You work quickly under their gaze to gather piles of books heaped in the car like shale crumbled on a hillside. You lay them in the cart ending with four moderate stacks.
Counting Cockatoos has left your home. With those colorful birds go a thick manual about the first year of a baby’s life, a skimpy 8-page illustrated board book of the song “Patty Cake” and an oversized volume about sharks. Should your son ever learn of this last donation, you might advise he read one of his many other shark books or magazines to soothe his grief.
To the cart you add one of those devices seen in pediatrician waiting rooms with the colorful wooden beads strung on bendy wire tracks.

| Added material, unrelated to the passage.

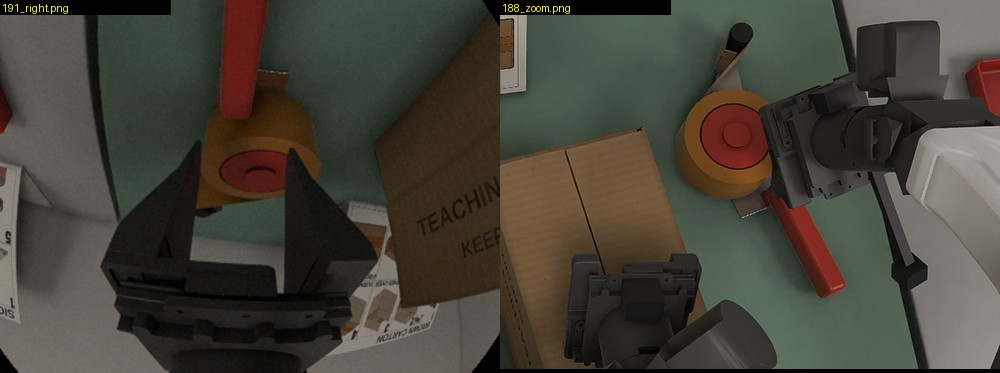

These will captivate some small kids for some small number of minutes. Now yours occupies a cubic foot of this cart instead of your garage.
You were surprised at how readily your son volunteered the red plastic semi-truck named Mack, part of his set of vehicles from the movie Cars. How will Lightning McQueen make it from one racetrack to the next without Mack? And where is shiny, red Lightning McQueen anyway?
How quickly love for an old toy fades when Star Wars LEGOs and graphic novels now litter the playroom carpet.
A few more items leave your car for new homes and it is over.
You close the door on an empty trunk and the first man rolls the cart back toward the building. As he follows, the second, younger guy removes the yellow child-size ukulele from the cart and begins strumming.
This is no longer your ukulele.
A tiny weight is lifting on his tuneless notes as you climb behind the wheel to leave those encumbrances behind.
The literal lightness of your car pales compared to the figurative lightness. You float away from the donation station.
Freed of those belongings.
Lighter.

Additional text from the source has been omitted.